I am having a lot of trouble understanding what you mean here:
Could you clarify?
Perhaps you can show your version that iterates over indices that will make it easier to help find a solution that is GPU friendly. Your current ‘partial solution’ errors, so I don’t really get what you’re trying to do.
Further questions:
I need to be a mutable array? Can it be a CartesianIndex?I’ve updated tge partial solution, now it should work. Iterative algorithm for 1D arrays would be:
for (i, x) in zip(I, v)
A[i] += x
end
In other words, we iteratively take values from v and add them to elements of A specified by corresponding indices in I.
There are no restrictions on I.
Hm, I see now. When you say 'there are no restrictions on I, does that mean that I does not need to be a GPU array? How big do you anticipate I becoming?
Fully-GPU solution would be great, but in general I can convert I to CPU.
Let me give you some context. I’m trying to fix this function which is the derivative of getindex(A, I...). It works fine in a typical scenario where elements of I are all unique, e.g. when you have in your code something like:
A[1:3]
the derivative of A in this case is:
dy = ...
dA = zeros(size(A))
dA[1:3] = dy
But the code breaks if indices repeat, e.g. in:
A[[1, 3, 1]]
Here the correct derivative would be:
dA = zeros(size(A))
dA[1] += dy[1]
dA[3] += dy[2]
dA[1] += dy[3]
Here I = [1, 3, 1]. In theory, it can be much larger, but if it’s not very optimal for, say, length(I) > 10_000, I think it’s fine 
Aha, I see! This is a rather awkard thing to to on the GPU, though it should be possible to do if we can phrase it the right way. I’m not sure I have a good answer.

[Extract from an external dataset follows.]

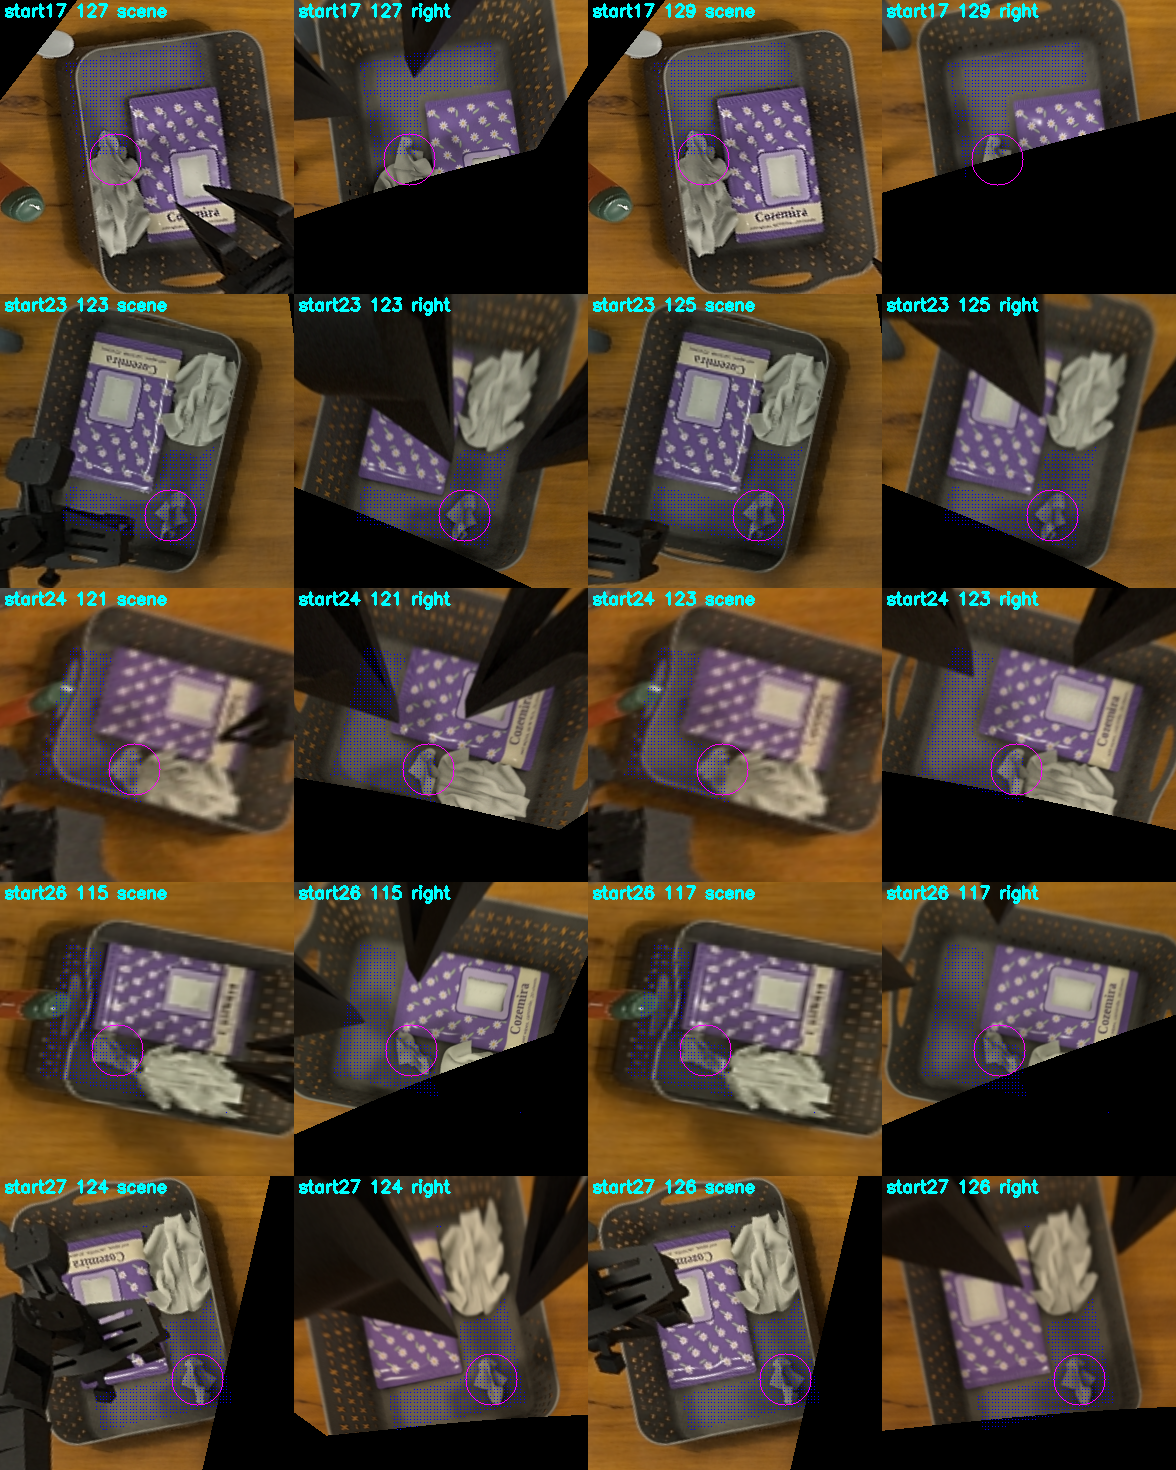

I had hoped Tullio.jl would handle this, but it seems to just silently assume that I does not have repeated indices:
#+begin_src julia
using CUDA, Tullio, KernelAbstractions
let A = CUDA.zeros(4), I = cu([1,3,1]), v = cu([1,2,3])
@tullio A[I[i]] += v[i]
end
#+end_src
#+RESULTS:
: 4-element CuArray{Float32,1}:
: 1.0
: 0.0
: 2.0
: 0.0
@mcabbott Do you have any ideas here? Is this intended behaviour from Tullio?
That’s a bug, sorry. Or it was, hopefully fixed on master.
The macro does notice that the index i is (potentially) unsafe to break among different threads, and thus avoids that on the CPU. This wasn’t being passed to KernelAbstractions.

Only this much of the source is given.